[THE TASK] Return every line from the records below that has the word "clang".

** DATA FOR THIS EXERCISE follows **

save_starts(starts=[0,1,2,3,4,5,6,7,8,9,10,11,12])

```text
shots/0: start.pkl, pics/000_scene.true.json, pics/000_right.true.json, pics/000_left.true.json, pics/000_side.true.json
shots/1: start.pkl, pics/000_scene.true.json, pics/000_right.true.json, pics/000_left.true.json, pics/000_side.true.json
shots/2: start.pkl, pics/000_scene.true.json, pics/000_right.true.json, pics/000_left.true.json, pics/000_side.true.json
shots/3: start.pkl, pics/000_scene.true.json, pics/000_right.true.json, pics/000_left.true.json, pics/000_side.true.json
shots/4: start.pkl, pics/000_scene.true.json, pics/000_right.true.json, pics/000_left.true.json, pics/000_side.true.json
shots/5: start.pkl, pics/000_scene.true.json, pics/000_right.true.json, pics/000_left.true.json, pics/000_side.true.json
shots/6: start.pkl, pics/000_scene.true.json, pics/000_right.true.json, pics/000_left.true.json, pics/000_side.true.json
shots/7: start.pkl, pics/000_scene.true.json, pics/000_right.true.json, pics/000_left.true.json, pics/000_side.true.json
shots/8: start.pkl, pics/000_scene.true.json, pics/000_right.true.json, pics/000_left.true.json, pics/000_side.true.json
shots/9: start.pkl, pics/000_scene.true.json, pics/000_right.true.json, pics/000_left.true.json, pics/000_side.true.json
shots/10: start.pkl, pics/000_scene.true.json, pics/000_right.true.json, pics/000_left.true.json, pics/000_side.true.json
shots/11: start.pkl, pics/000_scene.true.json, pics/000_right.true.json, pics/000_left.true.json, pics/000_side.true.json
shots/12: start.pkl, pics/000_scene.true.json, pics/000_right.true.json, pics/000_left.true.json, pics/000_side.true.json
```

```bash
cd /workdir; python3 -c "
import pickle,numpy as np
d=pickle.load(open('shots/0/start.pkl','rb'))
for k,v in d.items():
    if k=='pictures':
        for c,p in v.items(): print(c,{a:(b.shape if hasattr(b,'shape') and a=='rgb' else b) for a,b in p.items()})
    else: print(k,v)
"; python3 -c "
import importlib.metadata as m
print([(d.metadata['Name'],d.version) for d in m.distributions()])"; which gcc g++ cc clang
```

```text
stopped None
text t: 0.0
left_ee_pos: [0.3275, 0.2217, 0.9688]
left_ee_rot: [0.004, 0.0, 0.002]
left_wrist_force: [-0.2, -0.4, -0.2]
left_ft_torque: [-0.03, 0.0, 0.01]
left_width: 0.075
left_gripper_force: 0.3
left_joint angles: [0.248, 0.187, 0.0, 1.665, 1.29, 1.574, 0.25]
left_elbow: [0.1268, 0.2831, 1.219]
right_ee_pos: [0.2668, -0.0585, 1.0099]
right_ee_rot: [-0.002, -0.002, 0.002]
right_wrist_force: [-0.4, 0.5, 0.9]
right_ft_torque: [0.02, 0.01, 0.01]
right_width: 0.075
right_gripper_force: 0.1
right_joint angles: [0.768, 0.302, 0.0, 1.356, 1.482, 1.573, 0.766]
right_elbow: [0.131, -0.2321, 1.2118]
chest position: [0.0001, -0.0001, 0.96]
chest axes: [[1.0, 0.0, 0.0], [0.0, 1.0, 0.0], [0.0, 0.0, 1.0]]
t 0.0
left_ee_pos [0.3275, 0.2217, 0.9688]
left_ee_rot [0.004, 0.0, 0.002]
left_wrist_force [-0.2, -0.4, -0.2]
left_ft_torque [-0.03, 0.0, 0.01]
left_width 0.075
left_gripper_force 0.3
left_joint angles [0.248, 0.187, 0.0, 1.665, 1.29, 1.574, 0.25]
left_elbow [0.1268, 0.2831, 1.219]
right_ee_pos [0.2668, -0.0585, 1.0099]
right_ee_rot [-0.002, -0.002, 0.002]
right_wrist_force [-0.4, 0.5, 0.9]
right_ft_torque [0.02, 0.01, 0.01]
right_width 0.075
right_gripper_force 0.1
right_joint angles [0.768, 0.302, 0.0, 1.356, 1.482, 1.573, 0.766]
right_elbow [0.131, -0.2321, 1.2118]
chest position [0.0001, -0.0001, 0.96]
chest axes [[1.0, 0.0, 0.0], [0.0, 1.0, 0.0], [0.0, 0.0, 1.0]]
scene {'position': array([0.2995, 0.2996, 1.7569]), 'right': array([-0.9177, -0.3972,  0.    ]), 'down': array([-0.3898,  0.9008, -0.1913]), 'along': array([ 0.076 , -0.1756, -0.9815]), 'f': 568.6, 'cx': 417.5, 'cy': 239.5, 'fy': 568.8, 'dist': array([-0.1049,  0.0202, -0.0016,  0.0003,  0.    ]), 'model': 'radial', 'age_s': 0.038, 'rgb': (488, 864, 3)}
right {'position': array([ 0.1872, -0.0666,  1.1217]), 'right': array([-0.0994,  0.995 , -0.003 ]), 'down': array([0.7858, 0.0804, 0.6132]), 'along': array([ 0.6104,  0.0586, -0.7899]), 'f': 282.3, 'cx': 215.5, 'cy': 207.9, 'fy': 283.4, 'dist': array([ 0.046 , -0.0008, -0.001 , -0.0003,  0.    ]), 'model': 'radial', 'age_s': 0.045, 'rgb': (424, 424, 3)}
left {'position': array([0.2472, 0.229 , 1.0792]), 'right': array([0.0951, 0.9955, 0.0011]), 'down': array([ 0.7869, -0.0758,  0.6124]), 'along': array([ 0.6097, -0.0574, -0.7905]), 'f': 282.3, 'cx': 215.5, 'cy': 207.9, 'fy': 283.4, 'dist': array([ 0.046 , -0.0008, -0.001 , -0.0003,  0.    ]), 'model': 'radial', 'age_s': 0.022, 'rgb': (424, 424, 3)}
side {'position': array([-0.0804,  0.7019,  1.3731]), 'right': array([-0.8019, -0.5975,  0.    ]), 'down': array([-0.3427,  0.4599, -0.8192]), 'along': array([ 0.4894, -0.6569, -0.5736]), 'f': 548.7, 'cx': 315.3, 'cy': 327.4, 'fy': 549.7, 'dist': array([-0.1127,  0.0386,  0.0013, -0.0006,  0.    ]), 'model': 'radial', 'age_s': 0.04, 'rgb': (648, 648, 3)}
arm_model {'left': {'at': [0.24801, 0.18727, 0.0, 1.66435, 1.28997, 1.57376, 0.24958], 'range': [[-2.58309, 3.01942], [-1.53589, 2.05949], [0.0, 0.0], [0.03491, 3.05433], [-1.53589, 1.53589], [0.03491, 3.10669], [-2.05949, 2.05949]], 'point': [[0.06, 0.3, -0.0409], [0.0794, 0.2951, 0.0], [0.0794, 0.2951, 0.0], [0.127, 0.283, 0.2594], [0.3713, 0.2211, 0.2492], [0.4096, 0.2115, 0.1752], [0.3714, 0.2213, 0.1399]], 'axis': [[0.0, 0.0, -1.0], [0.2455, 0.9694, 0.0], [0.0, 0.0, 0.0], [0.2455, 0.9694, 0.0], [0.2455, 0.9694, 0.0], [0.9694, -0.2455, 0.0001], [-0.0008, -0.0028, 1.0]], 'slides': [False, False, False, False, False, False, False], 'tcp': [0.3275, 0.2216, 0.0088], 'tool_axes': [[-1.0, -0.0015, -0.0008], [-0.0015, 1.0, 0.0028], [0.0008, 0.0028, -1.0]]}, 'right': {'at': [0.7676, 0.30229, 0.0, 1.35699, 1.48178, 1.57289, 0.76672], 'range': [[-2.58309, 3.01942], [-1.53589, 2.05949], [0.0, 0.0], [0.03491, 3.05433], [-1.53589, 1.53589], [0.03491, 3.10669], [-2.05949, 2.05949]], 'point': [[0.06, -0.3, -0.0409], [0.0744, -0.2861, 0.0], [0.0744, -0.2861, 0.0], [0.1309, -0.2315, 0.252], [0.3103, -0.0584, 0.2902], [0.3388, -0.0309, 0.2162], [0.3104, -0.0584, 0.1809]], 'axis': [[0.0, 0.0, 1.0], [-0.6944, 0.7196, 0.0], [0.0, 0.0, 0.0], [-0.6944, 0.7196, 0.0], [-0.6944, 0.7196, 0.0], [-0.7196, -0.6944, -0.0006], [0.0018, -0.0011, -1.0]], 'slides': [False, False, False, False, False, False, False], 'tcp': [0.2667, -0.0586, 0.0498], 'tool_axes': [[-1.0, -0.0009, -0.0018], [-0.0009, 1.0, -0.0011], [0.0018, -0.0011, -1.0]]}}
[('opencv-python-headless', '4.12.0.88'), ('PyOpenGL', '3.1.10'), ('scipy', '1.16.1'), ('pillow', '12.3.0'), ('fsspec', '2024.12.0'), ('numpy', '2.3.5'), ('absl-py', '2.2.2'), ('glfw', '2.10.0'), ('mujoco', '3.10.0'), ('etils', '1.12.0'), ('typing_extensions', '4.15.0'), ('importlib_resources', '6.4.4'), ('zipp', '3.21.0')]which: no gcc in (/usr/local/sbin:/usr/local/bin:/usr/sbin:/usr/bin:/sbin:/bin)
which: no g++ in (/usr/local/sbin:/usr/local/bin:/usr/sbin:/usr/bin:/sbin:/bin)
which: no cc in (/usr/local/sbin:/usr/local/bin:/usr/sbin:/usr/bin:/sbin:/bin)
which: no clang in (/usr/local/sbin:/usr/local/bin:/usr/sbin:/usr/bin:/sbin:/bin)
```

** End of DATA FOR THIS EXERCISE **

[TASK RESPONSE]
print([(d.metadata['Name'],d.version) for d in m.distributions()])"; which gcc g++ cc clang
which: no clang in (/usr/local/sbin:/usr/local/bin:/usr/sbin:/usr/bin:/sbin:/bin)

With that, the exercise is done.